Вечером моряк предложил:

— Ниночка, выбирай: кино или танцы? Но сразу и честно предупреждаю: даже «Яблочко» не умею.

Конечно, Нина выбрала кино, и, конечно же, моряк купил билеты на последний сеанс, и места оказались в последнем ряду.

В жаркой, душно-влажной темноте зала Нина все-таки замерзла: закоченели руки, ноги, чуть зубами не начала прицокивать, но удержалась, стиснула так, что занемели скулы. Странное волнение, поначалу заморозившее ее, угнетало все более и более — Нине сделалось страшно. Чтобы прогнать страх, успокоиться, она сбивчиво, горячечно зашептала, не раскрывая рта: «Ой, какая же я дура! Чего боюсь, чего?! Нет, что-то будет — вон как трясет всю! Никогда раньше такого не было!»
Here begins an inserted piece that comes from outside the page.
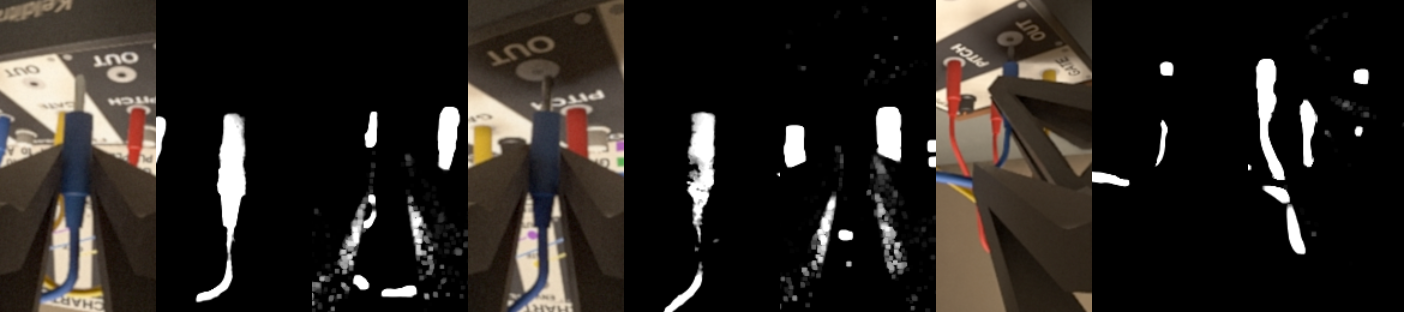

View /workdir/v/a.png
Костя обнял ее за талию. Тонкий, шершаво-мягкий крепдешин вовсе не защищал тело от жара быстрой ладони. Дрожь, зябкость, ледяной покров тотчас исчезли, теперь погружалась Нина в огненный гипнотический водоворот, не имея сил, да и не желая вырваться из него. Потяжелела, сникла голова и устроилась, успокоилась на Костином плече.

Возвращение домой было медленным, кружащим, осененным цветущей яблоней, овеянным ее прохладой. Во дворе Нина вздохнула:

— Спокойной ночи, Костя. Приятных снов. — Нина повернула к дровянику, куда переселилась с первыми теплыми ночами.
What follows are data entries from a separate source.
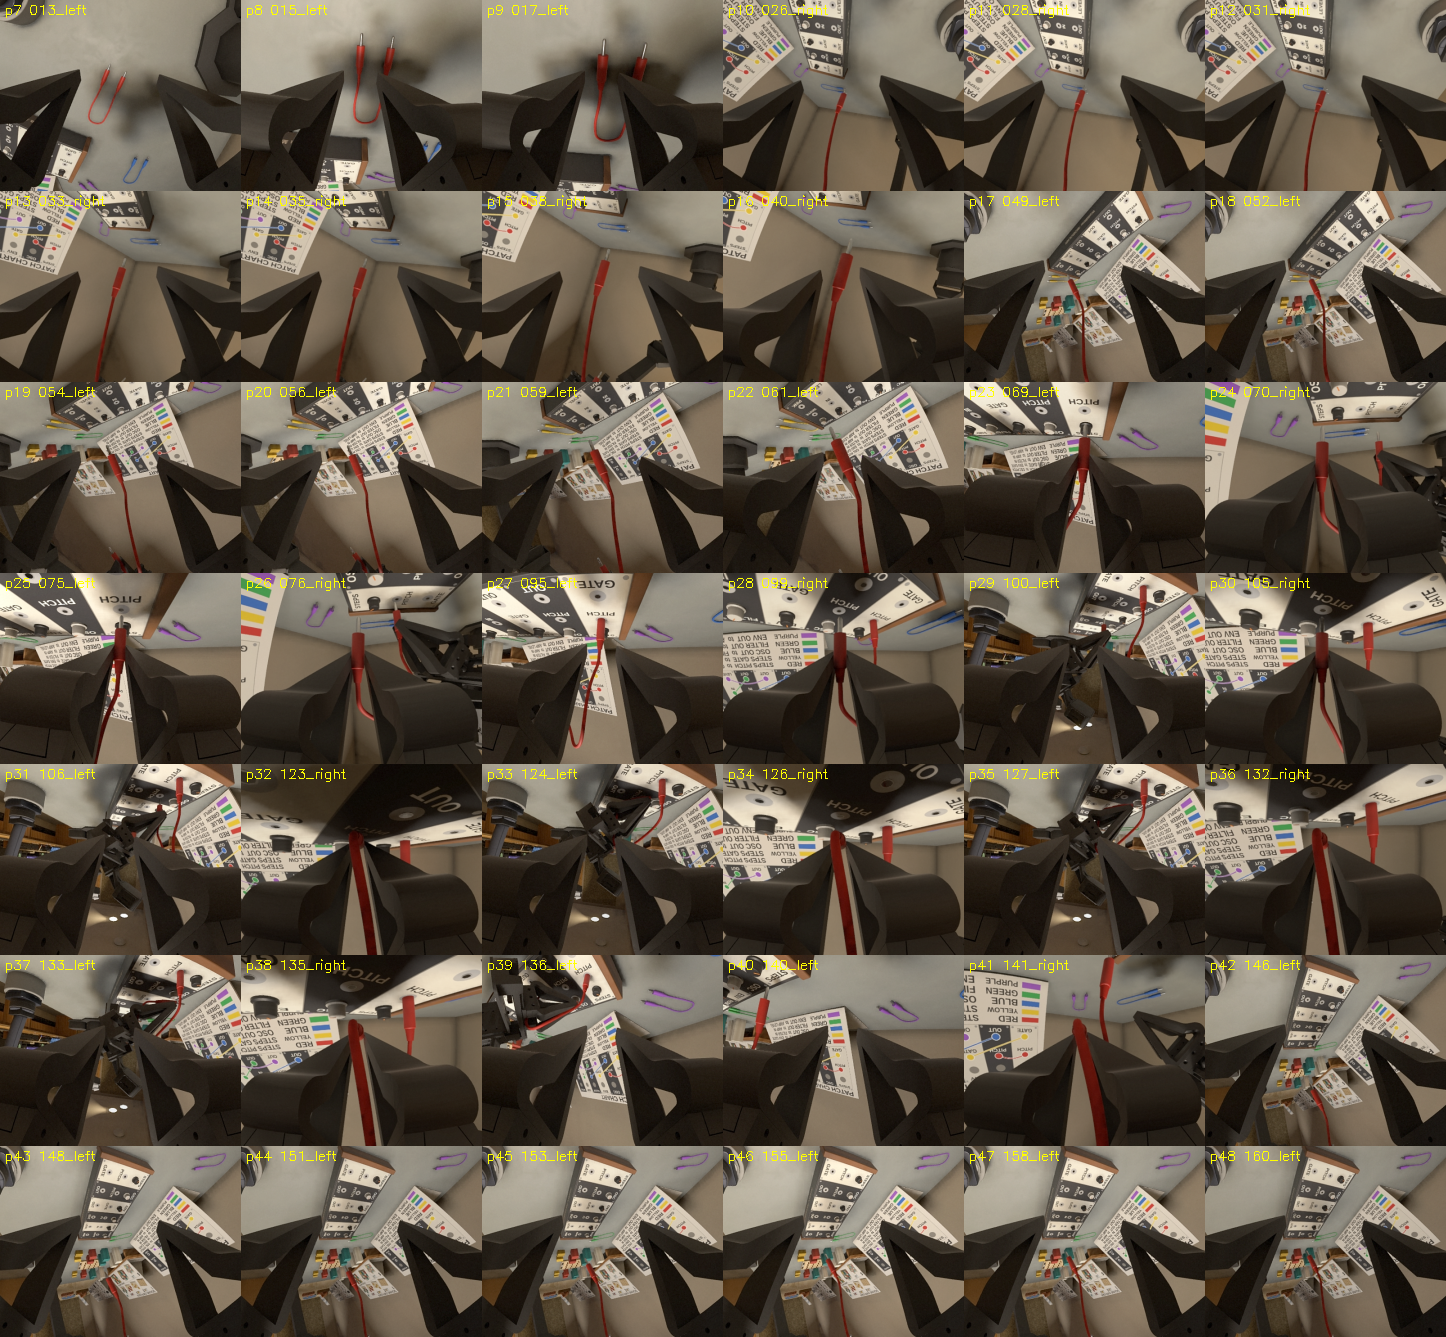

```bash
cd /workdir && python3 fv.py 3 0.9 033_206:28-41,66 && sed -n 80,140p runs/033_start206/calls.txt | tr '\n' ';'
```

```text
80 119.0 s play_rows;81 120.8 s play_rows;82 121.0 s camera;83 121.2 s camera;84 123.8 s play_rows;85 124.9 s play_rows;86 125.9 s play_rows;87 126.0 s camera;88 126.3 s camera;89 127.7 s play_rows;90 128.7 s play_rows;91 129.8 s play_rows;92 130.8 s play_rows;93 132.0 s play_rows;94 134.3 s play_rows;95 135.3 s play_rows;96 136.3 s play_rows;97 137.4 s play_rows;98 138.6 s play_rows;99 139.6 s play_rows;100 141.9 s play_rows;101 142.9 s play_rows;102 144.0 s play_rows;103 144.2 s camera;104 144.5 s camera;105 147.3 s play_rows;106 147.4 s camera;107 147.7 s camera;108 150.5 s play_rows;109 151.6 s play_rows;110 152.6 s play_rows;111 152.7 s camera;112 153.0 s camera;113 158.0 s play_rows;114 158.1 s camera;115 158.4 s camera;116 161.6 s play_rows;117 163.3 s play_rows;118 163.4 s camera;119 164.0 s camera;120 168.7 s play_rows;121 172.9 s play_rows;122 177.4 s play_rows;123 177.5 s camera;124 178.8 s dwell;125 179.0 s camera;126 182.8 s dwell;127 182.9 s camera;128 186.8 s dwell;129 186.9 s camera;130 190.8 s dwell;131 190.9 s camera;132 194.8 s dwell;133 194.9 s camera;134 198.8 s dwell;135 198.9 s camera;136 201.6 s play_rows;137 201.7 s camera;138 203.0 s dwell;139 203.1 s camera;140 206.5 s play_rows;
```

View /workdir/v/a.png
Костя, возбужденный, обнадеженный покорным, уступчивым настроением этой студенточки, остановил ее:

— Ниночка, радость моя, куда же ты? Не бросай краснофлотца. Кубрик свой покажи. Посидим, потравим. А, Ниночка?

— Хорошо.

Едва переступили порог, он обнял ее. Объятие, сильное, непреодолимое, освобождало наконец Нину от всех сегодняшних страхов, от обморочного жара, от изнуряюще-томительной телесной жажды. Она обхватила его за шею и, уже не чувствуя силы его рук, приникла сама, как бы втеснилась в него, и опять согласилась:

— Хорошо, хорошо. Пусть… Пусть так, — и в торопливо-неловком беспамятстве потянула его.

Очнулась от тишины, пропитанной свежим, густым запахом смолы, разогревшейся в июньском тепле. Осчастливленная небывалой болью, уставшая от небывалых слез, Нина улыбнулась и услышала затаенное дыхание Кости, потянула руку, погладила его горячее лицо. Он испуганно, обрадованно заговорил:

— Ниночка, я же не знал. Если б ты сказала…

Она нашла его губы и прикрыла ладонью.

Костя быстро оправился от неожиданности, подаренной ему этой девчонкой. Голос его окрасился победительной, горделиво-усталой интонацией:

— Ты теперь жди меня, Ниночка. Мне год остался. Вернусь, ошвартуюсь возле тебя. Ты зимой, на каникулах, может, махнешь ко мне? Если, конечно, в плаванье не уйду. Все равно ясность полная: жди.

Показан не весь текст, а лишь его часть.